The game can potentially cover a time period of approximately 600 years (again effected by DLC .. .see the pattern?) so the in game timer ticks a day in about 3-4 seconds. This can be sped up or slowed down. Often a very slow game will give you acres of space to micromanage but can suck a lot of real life time. At the same time I would not recommend using the max time setting as you will blink and miss some important developments or deaths. There is a balance that each individual player needs to strike between flow of the games time an important events. Such occasions may also effect your use of this timer. I sometimes play on ultra slow if at war or being attacked and ultra fast if my character dies leaving me with a child ruler who I need to come of age (16 in CK II).


The learning curve of CKII is both daunting and quite complex, unfortunately the in game manual is not the finest. No tutorial mode also means that this game is quite a trial and error mess when you have your first run though, however the paradox community forums are very active and good at offering support. Players generally recommend playing as an Irish count or Duke to start out with. Sometimes referred to as newbie island, Ireland is pretty much safe from large AI factions and can allow you to learn the basics in what is a microcosm of the main map.

As stated the community for this game is large and very active with a huge mod community. There are some really great mods out there but perhaps the best available is a Game of Thrones total conversion. Yes you read that correctly. So if you’re a fan of George RR Martins work you can take control of your favoured house and change the destiny of Westeros. There is also a very active AAR forum on both the Paradox forums and Reddit where people tell the stories of their characters and exploits. The game contains a few Easter eggs as well such as the inclusion of Uhtred of Babenberg (of Bernard Cornwell’s Last Kingdom fame) and Ragnar Lodbrok (of Vikings fame) in the Old Gods start there is also a ruler editor which allows you to create your own ruler which is a nice touch.


The potential of this game is truly massive, although considering the price tag it honestly should be.
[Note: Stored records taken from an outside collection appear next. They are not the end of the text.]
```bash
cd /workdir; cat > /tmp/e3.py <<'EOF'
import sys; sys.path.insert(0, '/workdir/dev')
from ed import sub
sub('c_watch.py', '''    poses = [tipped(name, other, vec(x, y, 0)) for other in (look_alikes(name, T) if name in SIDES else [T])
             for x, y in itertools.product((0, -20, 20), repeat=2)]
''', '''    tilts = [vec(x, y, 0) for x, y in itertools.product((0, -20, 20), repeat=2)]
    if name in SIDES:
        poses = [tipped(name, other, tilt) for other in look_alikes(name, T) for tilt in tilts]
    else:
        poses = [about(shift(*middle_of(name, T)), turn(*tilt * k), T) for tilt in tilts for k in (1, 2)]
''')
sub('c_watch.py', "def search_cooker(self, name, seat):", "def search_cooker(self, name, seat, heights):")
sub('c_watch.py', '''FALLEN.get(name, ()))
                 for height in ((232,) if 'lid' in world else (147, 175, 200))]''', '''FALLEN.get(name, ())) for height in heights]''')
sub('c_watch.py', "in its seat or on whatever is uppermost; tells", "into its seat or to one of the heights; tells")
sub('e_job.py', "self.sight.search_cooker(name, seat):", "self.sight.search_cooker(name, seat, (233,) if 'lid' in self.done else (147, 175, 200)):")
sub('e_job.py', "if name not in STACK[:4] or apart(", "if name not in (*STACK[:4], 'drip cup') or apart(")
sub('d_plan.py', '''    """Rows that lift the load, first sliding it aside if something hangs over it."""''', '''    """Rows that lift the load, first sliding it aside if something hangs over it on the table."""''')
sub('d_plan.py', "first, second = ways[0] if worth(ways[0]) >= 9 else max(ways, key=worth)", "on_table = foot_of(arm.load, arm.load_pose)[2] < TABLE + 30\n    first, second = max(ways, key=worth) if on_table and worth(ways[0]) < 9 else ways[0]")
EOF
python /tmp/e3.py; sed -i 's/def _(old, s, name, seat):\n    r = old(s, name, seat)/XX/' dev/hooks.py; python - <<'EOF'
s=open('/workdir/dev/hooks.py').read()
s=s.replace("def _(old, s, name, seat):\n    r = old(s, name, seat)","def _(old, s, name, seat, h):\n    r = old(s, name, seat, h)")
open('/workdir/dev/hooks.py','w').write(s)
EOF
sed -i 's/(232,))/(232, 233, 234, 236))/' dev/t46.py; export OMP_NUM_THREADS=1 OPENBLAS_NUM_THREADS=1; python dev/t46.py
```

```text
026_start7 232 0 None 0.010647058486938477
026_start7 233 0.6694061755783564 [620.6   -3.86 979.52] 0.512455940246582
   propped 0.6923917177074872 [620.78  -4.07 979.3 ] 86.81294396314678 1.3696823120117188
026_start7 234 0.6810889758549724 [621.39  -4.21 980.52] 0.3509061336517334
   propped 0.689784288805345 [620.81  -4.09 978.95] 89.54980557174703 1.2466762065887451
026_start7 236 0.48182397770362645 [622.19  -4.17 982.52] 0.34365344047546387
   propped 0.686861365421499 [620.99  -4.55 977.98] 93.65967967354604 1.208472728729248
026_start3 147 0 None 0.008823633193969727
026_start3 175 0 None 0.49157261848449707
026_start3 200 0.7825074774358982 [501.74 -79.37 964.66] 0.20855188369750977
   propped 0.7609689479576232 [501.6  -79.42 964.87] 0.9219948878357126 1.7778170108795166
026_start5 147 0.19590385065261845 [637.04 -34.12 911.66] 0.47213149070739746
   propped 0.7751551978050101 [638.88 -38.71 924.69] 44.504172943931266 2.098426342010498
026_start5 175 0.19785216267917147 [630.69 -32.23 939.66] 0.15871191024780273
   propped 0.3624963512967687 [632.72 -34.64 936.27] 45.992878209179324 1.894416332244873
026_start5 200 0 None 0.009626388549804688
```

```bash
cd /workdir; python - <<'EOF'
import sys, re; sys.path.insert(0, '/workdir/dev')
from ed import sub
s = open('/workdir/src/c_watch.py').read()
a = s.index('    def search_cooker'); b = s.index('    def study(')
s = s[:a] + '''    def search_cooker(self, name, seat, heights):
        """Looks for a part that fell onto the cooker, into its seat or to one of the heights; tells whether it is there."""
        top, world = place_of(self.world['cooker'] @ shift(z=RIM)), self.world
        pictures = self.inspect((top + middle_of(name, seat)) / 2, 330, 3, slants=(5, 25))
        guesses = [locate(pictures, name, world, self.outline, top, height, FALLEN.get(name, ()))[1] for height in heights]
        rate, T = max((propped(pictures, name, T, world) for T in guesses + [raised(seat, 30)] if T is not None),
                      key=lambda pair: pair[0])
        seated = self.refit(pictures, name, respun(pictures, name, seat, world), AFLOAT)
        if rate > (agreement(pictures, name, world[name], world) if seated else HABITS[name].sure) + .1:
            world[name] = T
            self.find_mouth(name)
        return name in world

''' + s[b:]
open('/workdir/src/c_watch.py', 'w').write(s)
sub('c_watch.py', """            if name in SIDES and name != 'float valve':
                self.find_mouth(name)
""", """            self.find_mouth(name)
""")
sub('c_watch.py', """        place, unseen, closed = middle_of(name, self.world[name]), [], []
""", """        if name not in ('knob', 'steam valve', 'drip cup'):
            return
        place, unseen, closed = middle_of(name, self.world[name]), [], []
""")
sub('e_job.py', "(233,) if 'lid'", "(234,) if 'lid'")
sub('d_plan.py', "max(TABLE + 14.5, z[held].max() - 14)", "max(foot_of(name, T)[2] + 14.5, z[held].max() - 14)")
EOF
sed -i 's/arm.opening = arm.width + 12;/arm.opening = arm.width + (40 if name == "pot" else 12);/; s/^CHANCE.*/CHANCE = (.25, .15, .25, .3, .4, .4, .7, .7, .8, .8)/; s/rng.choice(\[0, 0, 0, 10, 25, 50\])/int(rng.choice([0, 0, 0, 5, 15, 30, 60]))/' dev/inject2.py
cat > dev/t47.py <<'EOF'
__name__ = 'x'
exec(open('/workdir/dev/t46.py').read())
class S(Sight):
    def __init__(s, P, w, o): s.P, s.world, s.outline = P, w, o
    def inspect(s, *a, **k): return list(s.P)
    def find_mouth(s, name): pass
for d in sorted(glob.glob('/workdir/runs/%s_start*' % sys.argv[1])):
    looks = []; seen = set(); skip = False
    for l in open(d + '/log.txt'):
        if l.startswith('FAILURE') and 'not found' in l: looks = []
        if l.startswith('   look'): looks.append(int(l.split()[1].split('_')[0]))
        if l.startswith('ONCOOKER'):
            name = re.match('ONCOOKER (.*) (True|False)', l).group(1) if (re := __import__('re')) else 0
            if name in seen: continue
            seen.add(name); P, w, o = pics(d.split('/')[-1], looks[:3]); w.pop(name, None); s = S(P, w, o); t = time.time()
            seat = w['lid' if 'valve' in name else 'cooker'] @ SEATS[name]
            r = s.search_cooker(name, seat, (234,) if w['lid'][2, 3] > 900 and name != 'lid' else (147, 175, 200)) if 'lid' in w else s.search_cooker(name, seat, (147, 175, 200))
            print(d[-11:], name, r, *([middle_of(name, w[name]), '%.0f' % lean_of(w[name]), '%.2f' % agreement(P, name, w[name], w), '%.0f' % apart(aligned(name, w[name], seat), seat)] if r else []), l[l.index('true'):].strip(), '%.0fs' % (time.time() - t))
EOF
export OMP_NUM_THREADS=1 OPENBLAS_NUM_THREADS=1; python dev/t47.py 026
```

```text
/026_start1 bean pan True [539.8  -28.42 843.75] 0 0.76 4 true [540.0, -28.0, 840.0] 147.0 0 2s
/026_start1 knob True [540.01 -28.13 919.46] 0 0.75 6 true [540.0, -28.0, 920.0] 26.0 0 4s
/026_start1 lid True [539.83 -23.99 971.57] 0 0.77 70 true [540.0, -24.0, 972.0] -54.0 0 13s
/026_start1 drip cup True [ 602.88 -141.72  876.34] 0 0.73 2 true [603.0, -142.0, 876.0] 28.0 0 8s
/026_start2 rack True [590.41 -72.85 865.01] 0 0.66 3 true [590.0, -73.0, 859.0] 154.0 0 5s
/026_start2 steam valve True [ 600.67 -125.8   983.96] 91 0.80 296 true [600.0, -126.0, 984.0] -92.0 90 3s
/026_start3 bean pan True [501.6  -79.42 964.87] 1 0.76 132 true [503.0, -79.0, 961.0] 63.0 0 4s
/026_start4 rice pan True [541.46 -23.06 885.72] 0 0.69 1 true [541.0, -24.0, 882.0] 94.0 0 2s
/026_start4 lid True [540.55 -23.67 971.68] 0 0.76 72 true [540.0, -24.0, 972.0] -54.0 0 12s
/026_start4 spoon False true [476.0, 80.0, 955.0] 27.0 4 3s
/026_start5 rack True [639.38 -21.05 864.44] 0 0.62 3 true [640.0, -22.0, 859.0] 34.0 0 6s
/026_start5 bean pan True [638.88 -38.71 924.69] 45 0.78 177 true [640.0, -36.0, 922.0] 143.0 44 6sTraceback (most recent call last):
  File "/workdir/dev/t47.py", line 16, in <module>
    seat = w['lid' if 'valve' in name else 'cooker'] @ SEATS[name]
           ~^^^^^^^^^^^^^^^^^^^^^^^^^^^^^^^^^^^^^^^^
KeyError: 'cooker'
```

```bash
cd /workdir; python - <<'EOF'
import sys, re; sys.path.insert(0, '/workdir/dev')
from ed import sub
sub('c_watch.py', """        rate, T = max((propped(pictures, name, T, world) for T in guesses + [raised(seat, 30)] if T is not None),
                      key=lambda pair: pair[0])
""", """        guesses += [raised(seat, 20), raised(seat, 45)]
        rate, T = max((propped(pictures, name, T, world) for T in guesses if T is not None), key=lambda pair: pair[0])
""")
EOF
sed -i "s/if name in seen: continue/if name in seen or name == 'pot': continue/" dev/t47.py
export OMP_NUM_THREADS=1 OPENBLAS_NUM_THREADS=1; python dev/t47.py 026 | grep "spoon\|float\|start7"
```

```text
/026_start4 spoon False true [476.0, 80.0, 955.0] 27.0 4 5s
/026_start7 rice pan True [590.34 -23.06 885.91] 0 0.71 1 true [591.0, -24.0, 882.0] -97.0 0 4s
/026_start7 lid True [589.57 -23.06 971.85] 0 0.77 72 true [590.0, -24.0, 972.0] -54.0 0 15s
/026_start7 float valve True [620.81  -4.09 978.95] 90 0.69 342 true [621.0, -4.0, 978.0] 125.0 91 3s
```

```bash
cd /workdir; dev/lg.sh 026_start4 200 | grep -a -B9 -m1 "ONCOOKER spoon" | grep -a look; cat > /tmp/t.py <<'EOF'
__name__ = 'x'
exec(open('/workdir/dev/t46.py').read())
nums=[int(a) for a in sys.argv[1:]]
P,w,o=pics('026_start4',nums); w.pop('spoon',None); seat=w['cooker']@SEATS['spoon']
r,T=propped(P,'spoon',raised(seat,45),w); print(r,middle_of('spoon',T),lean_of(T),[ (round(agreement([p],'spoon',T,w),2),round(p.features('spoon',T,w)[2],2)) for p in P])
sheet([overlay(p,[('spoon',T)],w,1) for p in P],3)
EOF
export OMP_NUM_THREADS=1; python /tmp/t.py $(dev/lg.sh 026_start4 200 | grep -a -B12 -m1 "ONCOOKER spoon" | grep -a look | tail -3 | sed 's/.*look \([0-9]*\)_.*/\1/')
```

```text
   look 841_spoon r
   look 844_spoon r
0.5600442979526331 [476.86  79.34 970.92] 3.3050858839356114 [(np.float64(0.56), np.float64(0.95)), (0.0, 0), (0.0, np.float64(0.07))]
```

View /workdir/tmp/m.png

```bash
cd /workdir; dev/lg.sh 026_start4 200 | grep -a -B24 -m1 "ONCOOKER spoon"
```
CKII which was released in 2012 has had many DLC updates which all add an extra something to the game if you were to buy the entire package outside of a sale it would cost you a whopping £200+. I don’t feel that any game is worth that amount but the core game with a couple of add-ons is well worth a punt. I would recommend Old Gods, Way of Life & Monks and Mystics if you were just starting out, there are however often deals floating about so its worth waiting for one of those before paying full price.
I truly love CKII and it really is a one of a kind game that you can get lost in your families destiny and story with ease.